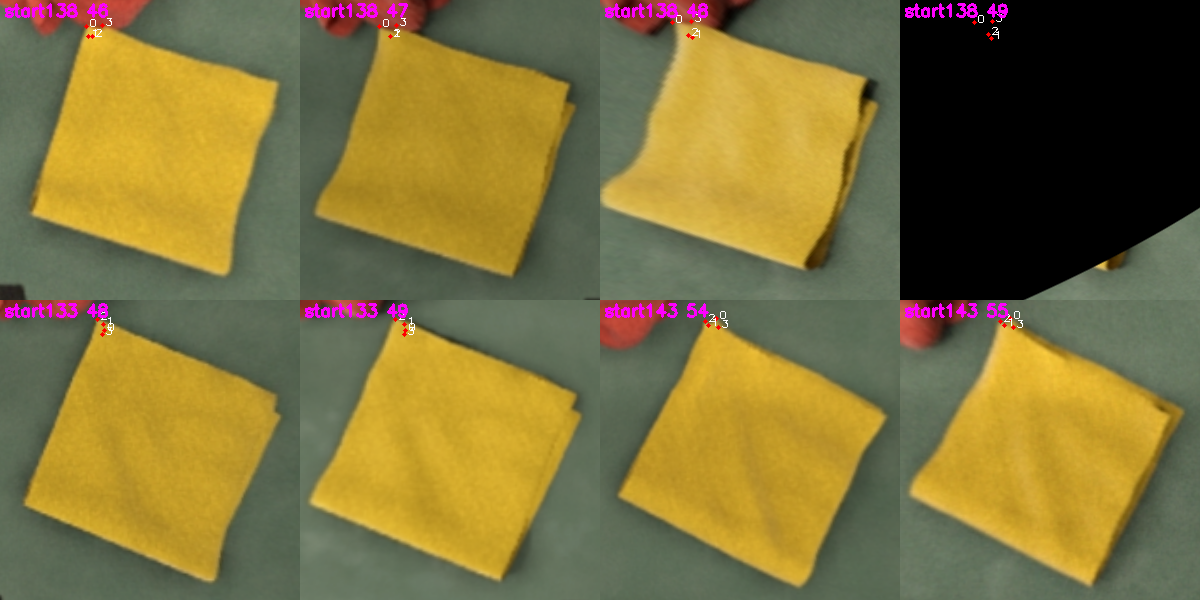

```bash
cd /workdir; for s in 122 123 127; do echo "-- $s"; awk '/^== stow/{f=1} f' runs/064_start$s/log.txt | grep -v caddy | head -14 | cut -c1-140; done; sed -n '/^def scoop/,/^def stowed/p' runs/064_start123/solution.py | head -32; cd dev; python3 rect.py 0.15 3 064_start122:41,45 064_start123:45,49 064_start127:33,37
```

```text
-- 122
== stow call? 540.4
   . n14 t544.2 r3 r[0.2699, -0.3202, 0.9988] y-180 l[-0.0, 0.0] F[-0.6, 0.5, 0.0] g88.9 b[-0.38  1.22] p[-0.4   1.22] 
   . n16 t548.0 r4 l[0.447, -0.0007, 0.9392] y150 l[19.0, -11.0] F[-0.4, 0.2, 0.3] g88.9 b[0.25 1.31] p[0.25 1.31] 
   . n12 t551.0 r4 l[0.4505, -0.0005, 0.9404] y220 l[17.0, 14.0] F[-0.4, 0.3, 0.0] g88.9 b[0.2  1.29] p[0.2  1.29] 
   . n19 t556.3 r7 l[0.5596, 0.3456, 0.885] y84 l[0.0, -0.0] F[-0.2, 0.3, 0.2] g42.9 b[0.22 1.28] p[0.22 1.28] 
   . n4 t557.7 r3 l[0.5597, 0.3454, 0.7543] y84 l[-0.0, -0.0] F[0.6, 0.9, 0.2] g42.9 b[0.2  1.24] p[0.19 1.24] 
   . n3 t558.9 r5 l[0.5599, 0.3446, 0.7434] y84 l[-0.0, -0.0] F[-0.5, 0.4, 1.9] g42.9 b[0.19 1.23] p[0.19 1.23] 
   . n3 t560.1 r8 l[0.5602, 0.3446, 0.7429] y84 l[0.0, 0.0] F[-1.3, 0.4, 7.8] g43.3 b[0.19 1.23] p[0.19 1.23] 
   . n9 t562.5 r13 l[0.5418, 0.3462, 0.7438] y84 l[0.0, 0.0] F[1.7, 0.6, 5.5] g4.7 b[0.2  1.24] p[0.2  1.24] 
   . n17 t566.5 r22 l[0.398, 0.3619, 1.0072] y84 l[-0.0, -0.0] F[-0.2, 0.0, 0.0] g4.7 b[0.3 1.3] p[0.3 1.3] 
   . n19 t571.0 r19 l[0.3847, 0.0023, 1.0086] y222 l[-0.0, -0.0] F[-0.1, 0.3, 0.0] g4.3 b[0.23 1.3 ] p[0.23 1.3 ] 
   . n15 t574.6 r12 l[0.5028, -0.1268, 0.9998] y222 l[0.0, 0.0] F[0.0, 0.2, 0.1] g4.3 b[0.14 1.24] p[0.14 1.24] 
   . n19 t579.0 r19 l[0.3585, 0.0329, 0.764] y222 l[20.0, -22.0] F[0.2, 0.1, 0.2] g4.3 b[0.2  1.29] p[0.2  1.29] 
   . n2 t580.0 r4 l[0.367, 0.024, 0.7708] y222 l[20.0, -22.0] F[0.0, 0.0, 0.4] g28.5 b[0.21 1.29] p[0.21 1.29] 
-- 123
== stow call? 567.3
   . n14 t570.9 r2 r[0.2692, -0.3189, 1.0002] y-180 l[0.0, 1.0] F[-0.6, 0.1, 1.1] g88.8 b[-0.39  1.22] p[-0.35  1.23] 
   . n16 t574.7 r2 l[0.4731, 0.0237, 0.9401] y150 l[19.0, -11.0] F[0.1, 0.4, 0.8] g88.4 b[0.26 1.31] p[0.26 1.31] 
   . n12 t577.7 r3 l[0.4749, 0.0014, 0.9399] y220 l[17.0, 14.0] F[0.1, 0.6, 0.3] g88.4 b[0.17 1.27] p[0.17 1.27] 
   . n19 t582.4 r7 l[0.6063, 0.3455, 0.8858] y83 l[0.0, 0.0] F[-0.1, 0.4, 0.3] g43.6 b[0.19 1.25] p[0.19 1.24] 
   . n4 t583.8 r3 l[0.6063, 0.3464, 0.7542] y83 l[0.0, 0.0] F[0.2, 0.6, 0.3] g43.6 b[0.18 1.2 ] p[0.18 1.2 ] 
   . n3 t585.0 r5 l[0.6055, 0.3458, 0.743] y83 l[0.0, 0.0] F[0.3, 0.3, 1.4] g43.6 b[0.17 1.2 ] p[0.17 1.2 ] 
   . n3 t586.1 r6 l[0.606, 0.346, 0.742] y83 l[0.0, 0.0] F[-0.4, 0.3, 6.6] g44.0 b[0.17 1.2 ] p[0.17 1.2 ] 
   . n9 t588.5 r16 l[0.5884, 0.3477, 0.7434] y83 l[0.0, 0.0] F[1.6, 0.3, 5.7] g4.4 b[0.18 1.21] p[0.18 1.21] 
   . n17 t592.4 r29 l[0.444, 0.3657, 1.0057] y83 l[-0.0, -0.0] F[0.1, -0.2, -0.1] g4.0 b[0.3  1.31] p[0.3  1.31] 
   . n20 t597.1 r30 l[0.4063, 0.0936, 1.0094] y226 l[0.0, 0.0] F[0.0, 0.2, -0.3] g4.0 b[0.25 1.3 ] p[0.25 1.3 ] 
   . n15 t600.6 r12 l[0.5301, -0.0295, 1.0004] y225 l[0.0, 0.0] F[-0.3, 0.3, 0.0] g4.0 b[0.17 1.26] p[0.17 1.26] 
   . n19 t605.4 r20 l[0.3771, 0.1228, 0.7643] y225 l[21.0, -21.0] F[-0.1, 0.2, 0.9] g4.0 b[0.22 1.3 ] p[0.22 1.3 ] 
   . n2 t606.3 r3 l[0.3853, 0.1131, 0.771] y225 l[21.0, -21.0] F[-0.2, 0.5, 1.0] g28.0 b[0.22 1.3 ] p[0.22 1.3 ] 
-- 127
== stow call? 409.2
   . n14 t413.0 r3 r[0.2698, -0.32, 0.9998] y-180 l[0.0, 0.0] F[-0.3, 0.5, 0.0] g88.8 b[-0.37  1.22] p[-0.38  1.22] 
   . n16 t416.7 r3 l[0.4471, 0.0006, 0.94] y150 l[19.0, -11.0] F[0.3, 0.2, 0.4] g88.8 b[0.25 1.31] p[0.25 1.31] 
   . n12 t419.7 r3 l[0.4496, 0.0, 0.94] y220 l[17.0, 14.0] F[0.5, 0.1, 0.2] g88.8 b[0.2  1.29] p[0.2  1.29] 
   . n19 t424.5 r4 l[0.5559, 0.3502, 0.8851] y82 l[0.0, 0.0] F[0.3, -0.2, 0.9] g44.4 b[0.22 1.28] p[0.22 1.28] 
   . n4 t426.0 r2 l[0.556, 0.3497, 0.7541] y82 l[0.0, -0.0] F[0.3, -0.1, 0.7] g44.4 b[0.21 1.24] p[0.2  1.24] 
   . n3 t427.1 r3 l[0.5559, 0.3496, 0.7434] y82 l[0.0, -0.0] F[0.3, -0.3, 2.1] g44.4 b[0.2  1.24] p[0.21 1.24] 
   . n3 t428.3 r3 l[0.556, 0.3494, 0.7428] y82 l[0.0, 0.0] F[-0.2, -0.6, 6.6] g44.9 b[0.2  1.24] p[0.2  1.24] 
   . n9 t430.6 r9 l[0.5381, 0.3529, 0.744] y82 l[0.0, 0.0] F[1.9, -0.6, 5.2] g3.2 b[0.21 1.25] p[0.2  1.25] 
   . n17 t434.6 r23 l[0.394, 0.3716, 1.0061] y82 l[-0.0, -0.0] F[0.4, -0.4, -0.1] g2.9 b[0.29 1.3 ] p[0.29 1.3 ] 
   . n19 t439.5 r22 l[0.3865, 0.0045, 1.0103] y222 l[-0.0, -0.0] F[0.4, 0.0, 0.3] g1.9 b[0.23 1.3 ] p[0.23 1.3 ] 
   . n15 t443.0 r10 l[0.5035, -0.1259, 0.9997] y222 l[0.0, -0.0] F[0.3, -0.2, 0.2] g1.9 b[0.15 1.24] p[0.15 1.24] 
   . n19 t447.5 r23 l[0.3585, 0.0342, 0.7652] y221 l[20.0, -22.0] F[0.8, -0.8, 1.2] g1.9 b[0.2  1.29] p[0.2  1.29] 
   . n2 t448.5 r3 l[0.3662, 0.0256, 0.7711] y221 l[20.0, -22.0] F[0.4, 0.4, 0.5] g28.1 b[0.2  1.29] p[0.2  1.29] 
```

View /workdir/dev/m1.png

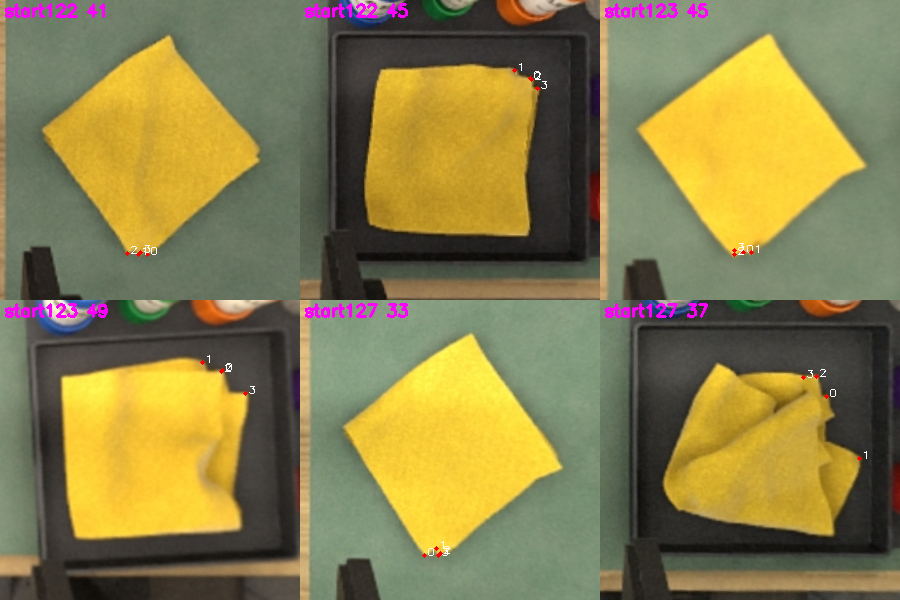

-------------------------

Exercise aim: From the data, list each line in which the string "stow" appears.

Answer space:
cd /workdir; for s in 122 123 127; do echo "-- $s"; awk '/^== stow/{f=1} f' runs/064_start$s/log.txt | grep -v caddy | head -14 | cut -c1-140; done; sed -n '/^def scoop/,/^def stowed/p' runs/064_start123/solution.py | head -32; cd dev; python3 rect.py 0.15 3 064_start122:41,45 064_start123:45,49 064_start127:33,37
== stow call? 540.4
== stow call? 567.3
== stow call? 409.2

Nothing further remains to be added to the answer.